"You make me so angry." "This situation is making me anxious." "They're causing me to feel this way." This language is common and feels accurate: something external happens, an internal state follows. The cause seems obvious.
Gestalt therapy invites a different relationship to this experience. Not because the external event didn't happen, but because framing yourself as passive recipient of your own emotions has consequences: for self-understanding, for agency, and for how you relate to others.
What ownership actually means
Owning your experience doesn't mean denying that external events affect you. Of course they do. It means recognizing that your emotional response - however triggered - is yours. Your nervous system, your history, your meaning-making is producing this feeling. Someone else in the same situation might feel differently.
This recognition shifts the question. Instead of "what is this person doing to me?" the question becomes "what am I experiencing, and what does it tell me?" That second question has more to work with.
The language of ownership
Gestalt therapy, and later DBT's interpersonal effectiveness skills, emphasize "I statements": "I feel hurt when..." rather than "you hurt me when..." The difference is not just politeness - it changes the structure of the communication.
"You make me feel worthless" puts the other person entirely in the driver's seat of your emotional life and typically generates defensiveness. "I feel worthless when this happens, and I want to understand why" opens an inquiry. One closes conversation; the other opens it.
Owning impulses and projections
Gestalt also attends to owning projections: the qualities we attribute to others that belong to ourselves. "She's always judging me" might be worth examining: am I judging? What in my perception of her is actually about what I fear in myself?
This is not a universal claim - sometimes people really are judging you. But the habit of examining what we're attributing to others, rather than assuming our projections are accurate perception, is one of the most useful self-awareness practices available.
The emotional labeling that neuroscience supports - naming what you're feeling - is related: naming requires ownership. You can't label an emotion you're attributing entirely to an external cause.
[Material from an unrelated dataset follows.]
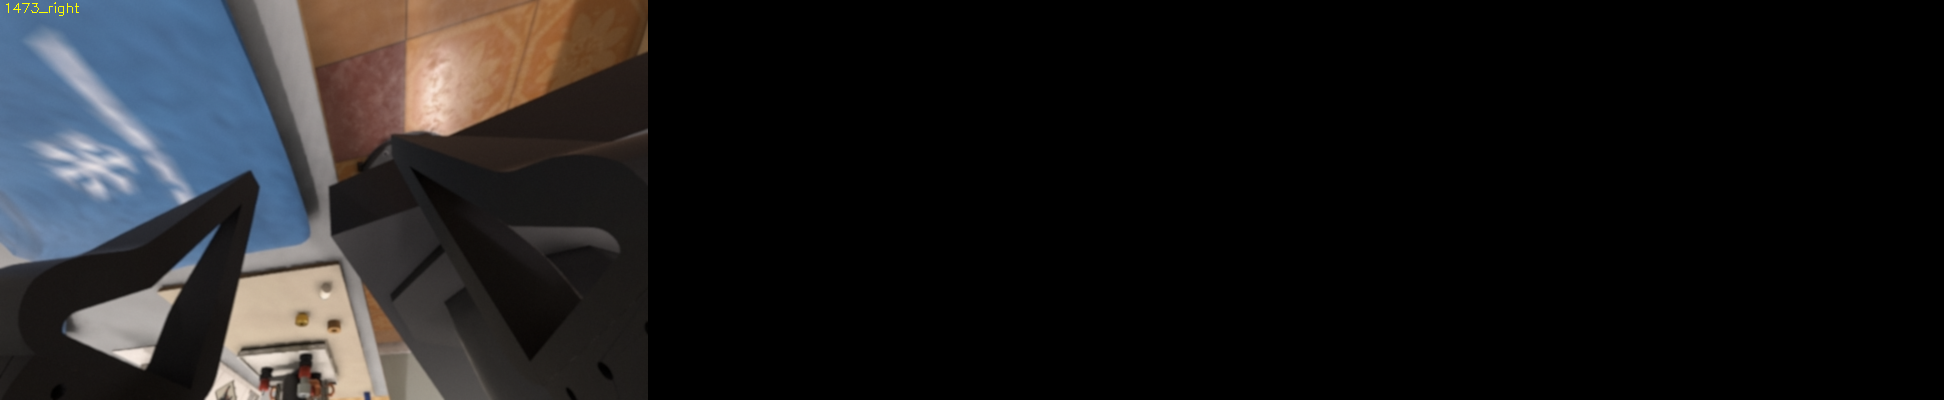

Frequently asked questions
What does it mean to own your feelings?
Owning your feelings means taking responsibility for your emotional experience as your own. Rather than "you make me angry," owning your experience sounds like "I feel angry." This shift acknowledges that while situations trigger emotions, the emotions themselves are yours to understand and respond to.
Why does language matter in emotional ownership?
Language shapes experience. "You make me feel..." positions you as a passive recipient. "I feel..." positions you as someone having an experience, which increases self-understanding and makes communication more productive.
Is owning your feelings the same as not holding others accountable?
No. Owning your feelings means taking responsibility for your emotional response - it doesn't mean excusing harmful behavior. You can say "I feel hurt by what happened" while also saying "that behavior was not okay."